In Zhang et al. (2012) the EVis system is presented, which supports mapping RDB into ontologies, editing the extracted ontology, and mapping it into the database. The EVis system consists of three modules: database-to-ontology module, ontology editing module, and ontology visualization module. The database-to-ontology module extracts the ontology from the relational database (which is assumed to be in 3NF) using OWL as the language for the resulting ontology. This module connects to the target database to automatically extract the schema data and produce an owl ontology. It does not import any data as ontology instances from the database nor provide any way to retrieve data inside it with user Sparql query. The ontology extraction procedure is based on a set of rules for mapping the SQL schema. The module provides editing functions to modify the SQL schema. The rules are provided in the form of first-order logic. The ontology-editing module is used for editing the ontologies extracted from the databases in the previous step. The ontology visualization is used to visualize the extracted ontology and map between ontologies and databases. This tool works on different web browsers, such as IE and Firefox, and can be published as a web service while more famous ontology editors, like Stanford (2023), run on desktops. The advantage of such EVis system is that it proposes a system to create, edit and visualize the ontology, but the main shortcoming of this paper is that it does not describe in detail the rule it proposes, but it only lists some of them. In addition, as written before, only a mapping of the owl concepts is provided without porting the instances. The prototype developed by the authors is shown with its interface in the paper, but they do not report an evaluation of the system’s performance.

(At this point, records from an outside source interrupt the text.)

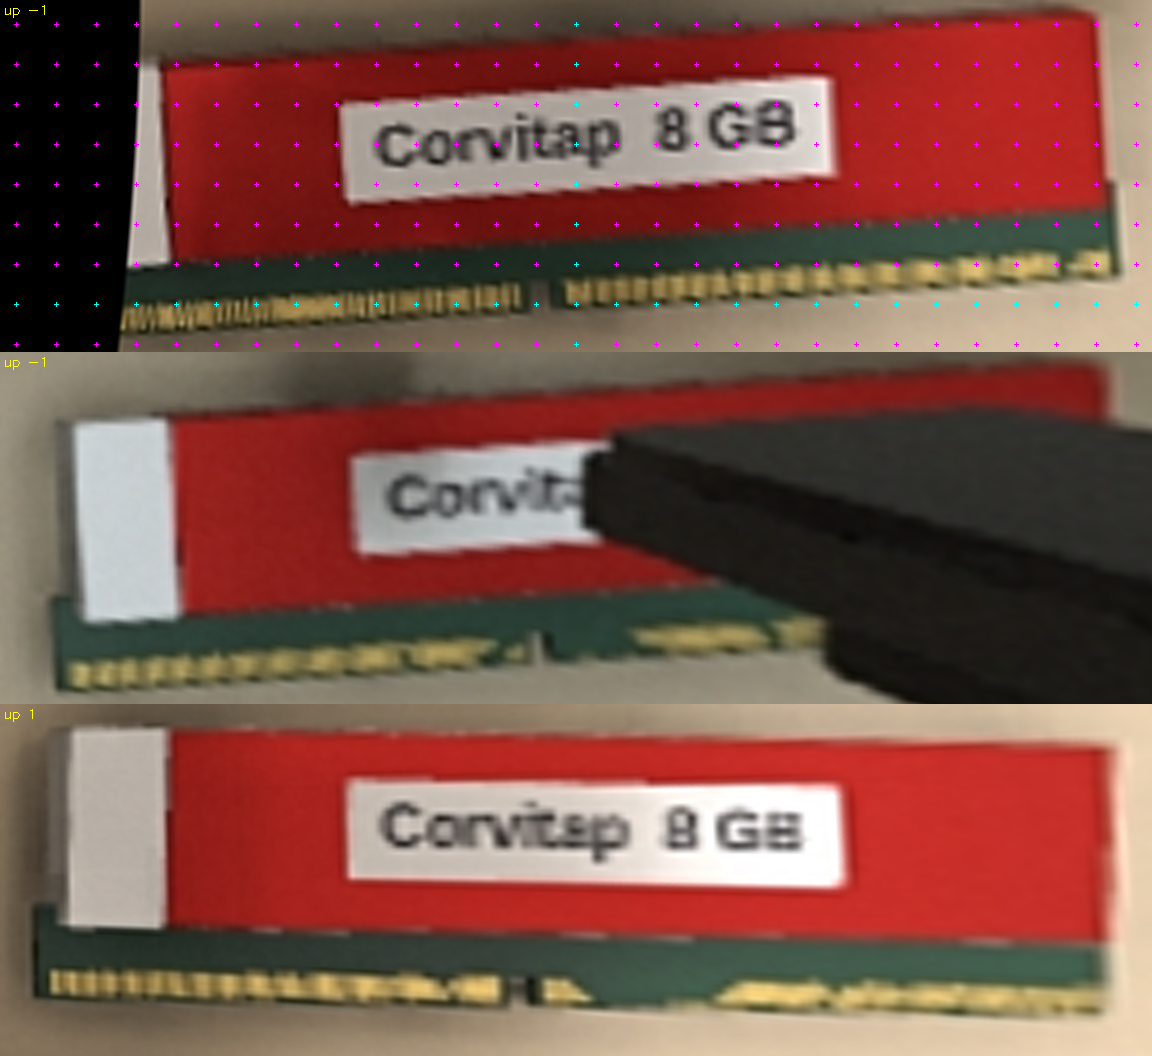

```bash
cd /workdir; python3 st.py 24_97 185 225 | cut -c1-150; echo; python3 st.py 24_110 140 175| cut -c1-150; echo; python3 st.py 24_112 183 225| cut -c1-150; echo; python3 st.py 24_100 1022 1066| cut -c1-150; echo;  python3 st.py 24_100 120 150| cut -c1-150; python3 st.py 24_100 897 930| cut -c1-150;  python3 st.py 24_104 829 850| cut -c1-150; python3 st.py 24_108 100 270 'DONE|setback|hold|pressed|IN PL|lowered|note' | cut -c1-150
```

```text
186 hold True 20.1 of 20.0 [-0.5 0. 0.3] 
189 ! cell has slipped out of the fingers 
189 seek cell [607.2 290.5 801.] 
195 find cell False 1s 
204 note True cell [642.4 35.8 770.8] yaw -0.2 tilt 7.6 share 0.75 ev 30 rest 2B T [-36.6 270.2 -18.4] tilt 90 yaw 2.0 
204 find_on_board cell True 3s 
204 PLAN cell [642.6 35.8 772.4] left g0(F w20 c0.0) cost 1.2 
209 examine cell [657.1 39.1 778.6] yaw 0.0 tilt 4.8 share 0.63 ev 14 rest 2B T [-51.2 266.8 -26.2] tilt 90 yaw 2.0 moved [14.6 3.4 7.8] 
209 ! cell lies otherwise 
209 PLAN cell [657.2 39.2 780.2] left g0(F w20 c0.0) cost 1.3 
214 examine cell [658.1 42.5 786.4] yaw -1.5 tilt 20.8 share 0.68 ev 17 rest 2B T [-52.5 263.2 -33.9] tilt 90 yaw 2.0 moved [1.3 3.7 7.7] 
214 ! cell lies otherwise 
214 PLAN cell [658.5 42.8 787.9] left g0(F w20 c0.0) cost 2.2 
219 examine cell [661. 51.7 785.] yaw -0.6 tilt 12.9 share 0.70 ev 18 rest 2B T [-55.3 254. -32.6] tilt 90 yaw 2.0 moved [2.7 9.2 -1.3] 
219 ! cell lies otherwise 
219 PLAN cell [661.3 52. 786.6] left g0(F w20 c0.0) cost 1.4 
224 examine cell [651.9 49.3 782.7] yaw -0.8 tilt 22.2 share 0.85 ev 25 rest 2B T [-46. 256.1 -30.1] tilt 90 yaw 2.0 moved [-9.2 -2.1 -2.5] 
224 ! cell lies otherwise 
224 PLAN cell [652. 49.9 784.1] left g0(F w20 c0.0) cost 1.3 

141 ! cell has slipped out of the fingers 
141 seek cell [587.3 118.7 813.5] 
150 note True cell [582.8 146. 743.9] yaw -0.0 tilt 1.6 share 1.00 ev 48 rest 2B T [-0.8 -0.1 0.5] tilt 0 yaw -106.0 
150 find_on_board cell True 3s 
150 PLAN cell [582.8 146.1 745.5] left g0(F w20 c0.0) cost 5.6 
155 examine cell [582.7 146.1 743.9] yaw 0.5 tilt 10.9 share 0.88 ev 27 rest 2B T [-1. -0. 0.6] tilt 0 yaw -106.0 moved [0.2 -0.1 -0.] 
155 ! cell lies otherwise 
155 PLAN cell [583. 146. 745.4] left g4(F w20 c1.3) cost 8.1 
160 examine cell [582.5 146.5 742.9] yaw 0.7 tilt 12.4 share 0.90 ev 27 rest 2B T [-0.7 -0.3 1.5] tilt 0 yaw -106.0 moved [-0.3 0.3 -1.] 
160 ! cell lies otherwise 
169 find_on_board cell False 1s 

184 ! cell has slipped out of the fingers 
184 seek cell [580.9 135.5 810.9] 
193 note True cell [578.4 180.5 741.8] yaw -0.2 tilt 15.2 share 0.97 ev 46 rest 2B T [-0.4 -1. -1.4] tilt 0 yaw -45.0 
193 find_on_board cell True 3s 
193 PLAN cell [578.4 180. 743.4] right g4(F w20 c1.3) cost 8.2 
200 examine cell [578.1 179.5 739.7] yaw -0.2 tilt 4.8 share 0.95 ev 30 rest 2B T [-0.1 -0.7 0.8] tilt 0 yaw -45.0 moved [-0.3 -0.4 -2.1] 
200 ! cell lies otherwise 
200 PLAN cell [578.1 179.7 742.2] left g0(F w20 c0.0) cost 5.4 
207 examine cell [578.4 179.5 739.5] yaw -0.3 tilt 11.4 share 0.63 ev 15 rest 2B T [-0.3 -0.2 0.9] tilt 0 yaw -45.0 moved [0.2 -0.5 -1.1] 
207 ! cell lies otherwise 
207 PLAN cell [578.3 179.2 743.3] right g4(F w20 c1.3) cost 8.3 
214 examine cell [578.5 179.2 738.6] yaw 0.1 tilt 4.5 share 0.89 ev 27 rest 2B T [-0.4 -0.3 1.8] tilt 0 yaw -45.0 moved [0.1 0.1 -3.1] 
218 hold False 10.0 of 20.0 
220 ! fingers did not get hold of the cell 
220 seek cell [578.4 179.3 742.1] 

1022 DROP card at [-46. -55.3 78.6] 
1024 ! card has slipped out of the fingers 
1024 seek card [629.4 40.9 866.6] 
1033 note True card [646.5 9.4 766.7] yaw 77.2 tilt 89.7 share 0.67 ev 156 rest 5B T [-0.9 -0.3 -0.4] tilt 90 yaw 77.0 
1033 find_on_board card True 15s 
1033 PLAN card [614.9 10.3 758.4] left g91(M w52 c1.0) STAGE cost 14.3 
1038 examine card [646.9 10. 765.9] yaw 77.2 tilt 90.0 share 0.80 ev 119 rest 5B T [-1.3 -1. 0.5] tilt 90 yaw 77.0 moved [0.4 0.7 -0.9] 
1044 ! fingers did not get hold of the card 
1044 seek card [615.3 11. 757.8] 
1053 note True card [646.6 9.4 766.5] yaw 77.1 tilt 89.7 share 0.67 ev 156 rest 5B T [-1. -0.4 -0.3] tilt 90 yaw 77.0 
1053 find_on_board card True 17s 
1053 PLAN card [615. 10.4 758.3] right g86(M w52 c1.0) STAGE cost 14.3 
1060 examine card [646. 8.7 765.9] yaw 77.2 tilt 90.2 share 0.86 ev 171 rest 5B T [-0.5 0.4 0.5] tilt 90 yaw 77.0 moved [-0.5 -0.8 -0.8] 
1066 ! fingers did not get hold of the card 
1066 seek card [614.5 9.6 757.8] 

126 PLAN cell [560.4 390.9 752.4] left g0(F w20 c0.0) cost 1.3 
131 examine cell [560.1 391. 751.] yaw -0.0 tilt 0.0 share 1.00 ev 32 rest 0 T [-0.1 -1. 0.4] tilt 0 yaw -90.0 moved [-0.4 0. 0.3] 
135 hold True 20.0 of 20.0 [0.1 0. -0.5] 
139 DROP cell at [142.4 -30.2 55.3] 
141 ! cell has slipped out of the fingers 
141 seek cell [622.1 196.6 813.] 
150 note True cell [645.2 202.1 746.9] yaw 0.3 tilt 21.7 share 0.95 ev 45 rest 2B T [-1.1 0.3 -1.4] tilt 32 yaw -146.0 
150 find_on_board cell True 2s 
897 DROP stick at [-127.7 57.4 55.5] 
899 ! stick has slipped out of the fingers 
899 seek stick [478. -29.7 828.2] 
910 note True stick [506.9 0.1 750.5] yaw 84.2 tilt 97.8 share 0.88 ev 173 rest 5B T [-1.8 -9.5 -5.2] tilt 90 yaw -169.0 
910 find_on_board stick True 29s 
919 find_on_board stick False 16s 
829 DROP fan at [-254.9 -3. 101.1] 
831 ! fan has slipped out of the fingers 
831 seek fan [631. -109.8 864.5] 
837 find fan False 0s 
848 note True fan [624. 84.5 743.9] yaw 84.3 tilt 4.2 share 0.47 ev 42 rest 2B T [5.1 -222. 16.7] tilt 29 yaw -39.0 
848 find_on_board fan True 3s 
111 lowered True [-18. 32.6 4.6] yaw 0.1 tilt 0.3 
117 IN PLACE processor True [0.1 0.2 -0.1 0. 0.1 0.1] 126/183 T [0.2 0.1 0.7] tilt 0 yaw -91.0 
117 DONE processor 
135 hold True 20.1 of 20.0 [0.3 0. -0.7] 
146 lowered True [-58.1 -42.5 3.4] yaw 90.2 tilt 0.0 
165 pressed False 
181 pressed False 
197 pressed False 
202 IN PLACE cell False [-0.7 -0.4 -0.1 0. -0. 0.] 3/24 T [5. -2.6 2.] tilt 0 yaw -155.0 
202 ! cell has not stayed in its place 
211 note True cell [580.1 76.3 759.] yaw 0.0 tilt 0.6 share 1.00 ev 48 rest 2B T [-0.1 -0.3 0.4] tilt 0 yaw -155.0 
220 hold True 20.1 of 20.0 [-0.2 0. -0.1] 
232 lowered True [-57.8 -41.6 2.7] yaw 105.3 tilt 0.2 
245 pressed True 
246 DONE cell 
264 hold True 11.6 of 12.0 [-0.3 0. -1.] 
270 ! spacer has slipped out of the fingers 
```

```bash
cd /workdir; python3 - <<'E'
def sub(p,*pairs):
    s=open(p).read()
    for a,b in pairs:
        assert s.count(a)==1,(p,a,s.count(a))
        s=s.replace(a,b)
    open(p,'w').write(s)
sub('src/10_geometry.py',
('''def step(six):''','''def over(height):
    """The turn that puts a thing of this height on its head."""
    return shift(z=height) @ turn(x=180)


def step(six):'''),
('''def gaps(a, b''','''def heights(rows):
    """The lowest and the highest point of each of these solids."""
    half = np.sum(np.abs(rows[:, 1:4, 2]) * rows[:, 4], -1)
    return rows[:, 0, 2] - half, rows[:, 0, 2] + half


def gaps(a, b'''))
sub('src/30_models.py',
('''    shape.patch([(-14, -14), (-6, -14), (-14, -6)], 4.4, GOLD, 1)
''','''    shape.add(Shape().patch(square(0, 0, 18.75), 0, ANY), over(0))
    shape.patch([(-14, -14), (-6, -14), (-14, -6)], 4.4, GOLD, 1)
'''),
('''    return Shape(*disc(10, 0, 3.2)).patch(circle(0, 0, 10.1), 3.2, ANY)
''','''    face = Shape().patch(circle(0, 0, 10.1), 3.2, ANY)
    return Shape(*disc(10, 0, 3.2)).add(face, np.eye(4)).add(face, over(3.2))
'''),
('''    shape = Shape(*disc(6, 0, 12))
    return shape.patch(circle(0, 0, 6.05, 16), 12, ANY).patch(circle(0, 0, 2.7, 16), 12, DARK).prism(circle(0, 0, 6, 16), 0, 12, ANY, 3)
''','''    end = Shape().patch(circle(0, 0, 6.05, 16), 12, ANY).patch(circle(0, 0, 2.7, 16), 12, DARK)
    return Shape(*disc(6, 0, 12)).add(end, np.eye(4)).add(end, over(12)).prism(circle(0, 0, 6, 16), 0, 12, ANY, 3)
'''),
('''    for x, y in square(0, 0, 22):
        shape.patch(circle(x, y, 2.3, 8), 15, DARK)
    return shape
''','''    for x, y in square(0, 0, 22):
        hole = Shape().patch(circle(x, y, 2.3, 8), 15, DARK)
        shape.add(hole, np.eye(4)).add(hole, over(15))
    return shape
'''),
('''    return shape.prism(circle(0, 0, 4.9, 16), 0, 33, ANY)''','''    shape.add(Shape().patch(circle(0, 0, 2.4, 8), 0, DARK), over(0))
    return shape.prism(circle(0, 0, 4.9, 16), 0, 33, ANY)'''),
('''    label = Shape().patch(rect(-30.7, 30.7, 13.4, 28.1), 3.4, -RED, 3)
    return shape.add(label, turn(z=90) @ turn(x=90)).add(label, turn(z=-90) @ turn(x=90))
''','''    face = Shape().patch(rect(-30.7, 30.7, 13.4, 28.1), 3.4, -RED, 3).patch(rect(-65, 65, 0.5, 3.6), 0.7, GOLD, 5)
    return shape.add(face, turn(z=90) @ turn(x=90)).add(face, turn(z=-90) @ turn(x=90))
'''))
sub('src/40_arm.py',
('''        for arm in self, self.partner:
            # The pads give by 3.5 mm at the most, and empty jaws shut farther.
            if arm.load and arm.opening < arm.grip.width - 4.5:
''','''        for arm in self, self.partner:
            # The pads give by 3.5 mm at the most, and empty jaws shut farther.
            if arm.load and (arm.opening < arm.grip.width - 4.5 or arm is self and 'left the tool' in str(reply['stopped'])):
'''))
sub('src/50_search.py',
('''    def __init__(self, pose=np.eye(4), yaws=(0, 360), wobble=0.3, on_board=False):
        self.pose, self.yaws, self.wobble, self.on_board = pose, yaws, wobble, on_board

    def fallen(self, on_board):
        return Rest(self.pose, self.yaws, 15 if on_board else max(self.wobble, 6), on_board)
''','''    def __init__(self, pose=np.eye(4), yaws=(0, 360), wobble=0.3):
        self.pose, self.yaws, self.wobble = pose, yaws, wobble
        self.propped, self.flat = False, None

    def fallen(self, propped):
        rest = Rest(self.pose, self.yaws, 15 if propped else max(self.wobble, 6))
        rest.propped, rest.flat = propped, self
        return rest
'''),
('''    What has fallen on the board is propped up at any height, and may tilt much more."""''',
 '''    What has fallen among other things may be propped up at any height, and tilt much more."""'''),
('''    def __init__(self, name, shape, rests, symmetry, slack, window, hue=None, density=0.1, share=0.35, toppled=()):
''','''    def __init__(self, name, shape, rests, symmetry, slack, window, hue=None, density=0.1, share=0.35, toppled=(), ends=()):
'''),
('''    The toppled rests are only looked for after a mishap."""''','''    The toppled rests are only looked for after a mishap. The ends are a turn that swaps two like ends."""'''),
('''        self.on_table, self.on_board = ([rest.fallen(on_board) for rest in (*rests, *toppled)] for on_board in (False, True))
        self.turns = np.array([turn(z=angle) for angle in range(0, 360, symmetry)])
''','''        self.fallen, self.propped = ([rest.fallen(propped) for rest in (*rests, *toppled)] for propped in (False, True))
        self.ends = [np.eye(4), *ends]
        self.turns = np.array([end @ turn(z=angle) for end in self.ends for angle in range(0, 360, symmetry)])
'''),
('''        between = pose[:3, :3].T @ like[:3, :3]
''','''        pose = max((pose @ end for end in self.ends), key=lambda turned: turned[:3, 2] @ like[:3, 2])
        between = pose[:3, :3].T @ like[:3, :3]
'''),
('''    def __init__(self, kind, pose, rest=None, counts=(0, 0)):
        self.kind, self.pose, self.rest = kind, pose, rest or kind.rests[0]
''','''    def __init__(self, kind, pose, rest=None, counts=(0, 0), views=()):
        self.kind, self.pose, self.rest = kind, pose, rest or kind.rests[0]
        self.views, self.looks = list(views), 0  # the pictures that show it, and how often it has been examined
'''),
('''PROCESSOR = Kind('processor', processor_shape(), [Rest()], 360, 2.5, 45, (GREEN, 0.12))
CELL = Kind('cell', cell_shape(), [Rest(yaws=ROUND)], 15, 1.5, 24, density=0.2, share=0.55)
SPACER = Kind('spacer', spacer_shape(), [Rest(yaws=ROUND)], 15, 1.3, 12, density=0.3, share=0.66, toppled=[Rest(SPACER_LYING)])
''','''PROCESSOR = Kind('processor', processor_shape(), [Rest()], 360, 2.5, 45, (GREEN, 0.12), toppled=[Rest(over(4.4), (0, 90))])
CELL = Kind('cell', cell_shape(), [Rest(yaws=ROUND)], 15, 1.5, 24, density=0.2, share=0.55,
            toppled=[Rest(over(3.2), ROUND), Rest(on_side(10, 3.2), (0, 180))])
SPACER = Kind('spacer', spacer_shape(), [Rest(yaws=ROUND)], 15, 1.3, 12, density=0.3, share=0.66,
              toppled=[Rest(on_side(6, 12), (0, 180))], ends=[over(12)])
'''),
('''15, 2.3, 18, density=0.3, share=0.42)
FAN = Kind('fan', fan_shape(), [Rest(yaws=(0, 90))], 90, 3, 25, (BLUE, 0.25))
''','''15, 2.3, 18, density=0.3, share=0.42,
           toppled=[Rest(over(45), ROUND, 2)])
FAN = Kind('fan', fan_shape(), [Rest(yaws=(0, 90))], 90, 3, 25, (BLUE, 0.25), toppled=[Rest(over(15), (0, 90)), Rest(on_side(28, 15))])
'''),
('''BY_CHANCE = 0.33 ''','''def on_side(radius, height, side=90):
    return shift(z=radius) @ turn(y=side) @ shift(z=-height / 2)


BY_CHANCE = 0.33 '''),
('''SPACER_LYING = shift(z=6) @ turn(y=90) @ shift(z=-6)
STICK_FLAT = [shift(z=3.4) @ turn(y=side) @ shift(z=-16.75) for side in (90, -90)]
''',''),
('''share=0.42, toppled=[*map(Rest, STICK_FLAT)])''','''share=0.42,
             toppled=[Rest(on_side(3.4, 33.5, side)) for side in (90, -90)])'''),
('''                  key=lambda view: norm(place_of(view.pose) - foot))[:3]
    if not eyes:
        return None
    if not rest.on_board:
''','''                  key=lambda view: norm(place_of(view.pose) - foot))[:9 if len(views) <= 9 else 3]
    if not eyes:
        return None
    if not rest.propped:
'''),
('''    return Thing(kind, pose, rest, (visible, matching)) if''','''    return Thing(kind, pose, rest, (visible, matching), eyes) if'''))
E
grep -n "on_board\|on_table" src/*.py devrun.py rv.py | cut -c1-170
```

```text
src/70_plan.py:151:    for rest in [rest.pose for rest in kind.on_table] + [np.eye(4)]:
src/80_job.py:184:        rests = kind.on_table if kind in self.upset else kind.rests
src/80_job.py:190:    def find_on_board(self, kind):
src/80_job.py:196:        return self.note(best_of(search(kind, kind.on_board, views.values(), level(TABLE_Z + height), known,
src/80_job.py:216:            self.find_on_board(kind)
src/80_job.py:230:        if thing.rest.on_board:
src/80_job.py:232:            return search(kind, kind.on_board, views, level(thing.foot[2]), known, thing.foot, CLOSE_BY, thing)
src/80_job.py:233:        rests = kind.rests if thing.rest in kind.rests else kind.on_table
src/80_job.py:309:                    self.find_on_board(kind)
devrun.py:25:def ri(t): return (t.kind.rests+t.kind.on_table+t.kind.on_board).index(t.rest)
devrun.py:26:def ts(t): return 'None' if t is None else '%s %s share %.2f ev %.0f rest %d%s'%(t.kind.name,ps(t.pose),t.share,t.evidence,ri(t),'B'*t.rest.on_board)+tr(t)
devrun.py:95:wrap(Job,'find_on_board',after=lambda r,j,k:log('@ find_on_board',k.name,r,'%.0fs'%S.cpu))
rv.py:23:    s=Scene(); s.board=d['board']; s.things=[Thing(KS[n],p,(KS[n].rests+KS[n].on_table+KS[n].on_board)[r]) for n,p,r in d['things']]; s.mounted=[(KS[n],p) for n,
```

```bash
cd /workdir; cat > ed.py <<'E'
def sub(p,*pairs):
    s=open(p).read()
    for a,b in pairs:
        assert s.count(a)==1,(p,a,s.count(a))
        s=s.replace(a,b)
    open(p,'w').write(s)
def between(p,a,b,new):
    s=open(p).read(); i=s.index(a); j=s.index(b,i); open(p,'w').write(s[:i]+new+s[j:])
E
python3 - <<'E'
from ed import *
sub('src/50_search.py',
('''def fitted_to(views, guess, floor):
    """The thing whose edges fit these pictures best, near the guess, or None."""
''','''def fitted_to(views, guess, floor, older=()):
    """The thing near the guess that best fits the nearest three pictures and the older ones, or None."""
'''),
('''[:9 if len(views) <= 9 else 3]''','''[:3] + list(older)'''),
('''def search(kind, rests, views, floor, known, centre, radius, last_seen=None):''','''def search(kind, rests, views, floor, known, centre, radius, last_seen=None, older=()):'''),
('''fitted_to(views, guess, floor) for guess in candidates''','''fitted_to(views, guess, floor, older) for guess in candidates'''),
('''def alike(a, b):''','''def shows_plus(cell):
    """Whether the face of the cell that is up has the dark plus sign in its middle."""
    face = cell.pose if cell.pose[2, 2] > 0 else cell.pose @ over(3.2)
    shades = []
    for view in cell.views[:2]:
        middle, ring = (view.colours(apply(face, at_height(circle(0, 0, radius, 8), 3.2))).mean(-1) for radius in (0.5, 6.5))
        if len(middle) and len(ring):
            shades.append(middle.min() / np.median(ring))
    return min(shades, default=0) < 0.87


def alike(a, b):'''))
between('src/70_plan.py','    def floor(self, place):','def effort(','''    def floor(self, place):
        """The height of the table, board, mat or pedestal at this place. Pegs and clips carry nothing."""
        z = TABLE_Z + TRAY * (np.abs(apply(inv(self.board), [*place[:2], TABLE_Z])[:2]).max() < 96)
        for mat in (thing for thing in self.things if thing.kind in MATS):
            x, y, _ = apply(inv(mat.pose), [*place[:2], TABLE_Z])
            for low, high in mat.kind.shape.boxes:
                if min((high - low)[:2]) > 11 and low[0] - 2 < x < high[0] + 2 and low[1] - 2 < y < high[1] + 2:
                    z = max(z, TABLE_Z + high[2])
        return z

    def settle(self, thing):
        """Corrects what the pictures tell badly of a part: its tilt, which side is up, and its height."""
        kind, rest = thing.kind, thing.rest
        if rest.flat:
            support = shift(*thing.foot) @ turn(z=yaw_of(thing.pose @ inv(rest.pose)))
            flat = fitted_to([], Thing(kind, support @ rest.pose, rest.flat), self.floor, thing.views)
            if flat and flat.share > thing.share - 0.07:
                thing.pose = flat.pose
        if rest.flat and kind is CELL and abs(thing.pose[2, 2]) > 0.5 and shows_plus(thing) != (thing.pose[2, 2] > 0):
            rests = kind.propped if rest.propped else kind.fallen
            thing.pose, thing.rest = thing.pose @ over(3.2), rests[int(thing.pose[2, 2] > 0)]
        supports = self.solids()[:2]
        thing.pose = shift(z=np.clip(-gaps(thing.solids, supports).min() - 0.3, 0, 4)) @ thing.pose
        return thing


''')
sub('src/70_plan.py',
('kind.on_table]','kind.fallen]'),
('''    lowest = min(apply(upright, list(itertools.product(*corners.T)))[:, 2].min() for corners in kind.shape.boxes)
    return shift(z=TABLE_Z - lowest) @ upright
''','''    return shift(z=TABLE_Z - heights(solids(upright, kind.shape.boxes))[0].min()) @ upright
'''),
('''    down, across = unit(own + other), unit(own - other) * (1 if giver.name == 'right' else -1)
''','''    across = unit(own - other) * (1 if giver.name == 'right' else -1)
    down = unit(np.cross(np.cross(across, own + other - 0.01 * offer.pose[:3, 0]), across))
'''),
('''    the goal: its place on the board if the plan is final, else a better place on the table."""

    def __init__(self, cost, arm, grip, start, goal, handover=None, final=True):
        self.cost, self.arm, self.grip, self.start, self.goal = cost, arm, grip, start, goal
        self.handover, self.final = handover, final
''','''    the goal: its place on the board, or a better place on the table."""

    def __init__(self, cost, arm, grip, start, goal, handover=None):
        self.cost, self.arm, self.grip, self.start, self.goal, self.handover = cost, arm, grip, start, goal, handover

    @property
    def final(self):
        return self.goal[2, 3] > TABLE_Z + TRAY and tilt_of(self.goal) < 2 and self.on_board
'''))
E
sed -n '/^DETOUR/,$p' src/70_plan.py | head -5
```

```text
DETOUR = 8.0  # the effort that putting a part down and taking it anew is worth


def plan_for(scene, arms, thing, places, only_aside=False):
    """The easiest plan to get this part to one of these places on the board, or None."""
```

Bakkas et al. (2013) provide a method that extracts the RDB schema directly from the database to convert the RDB meta-data and data into an owl ontology file with owl concepts and instances. This method operates on two levels, applying two different algorithms: the first algorithm is based on reverse engineering; it then extracts the RDB schema (database schema is assumed to be normalized 3NF) and converts it into the ontology model (TBOX). Before starting the conversion, the procedure creates two classes, Entity and Association, which are superclasses of all the classes that will be created. The tables representing entity inherit from the class Entity, while the tables representing many-to-many relationships inherit from the class Association. The algorithm creates various classes with its data and object properties, considering various patterns of elements in the RDB schema. The second algorithm attempts to construct the ontology of individuals (ABOX) using data from different RDBs records based on the ontological model. The proposed method can do the conversion in OWL of all the types of tables together with their columns in an original way because it keeps a trace of the original nature of the relational database tables by creating the two superclasses Entity and Association. The paper provides no rules for mapping not null or unique constraints in the case of foreign key attributes, which can be an important shortcoming. In addition, when a primary key must be translated an inverse functional data property is created: this means that the generated ontology will be in OWL-Full Language. Unfortunately, as written before in the [24] comment, OWL-Full typically is not fully complained with reasoning activity, and for this reason, an ontology modeled in OWL-Full may be less useful than an OWL-DL Ontology in terms of possible inference on the data. The authors evaluate their prototype application on a case study based on a small dataset.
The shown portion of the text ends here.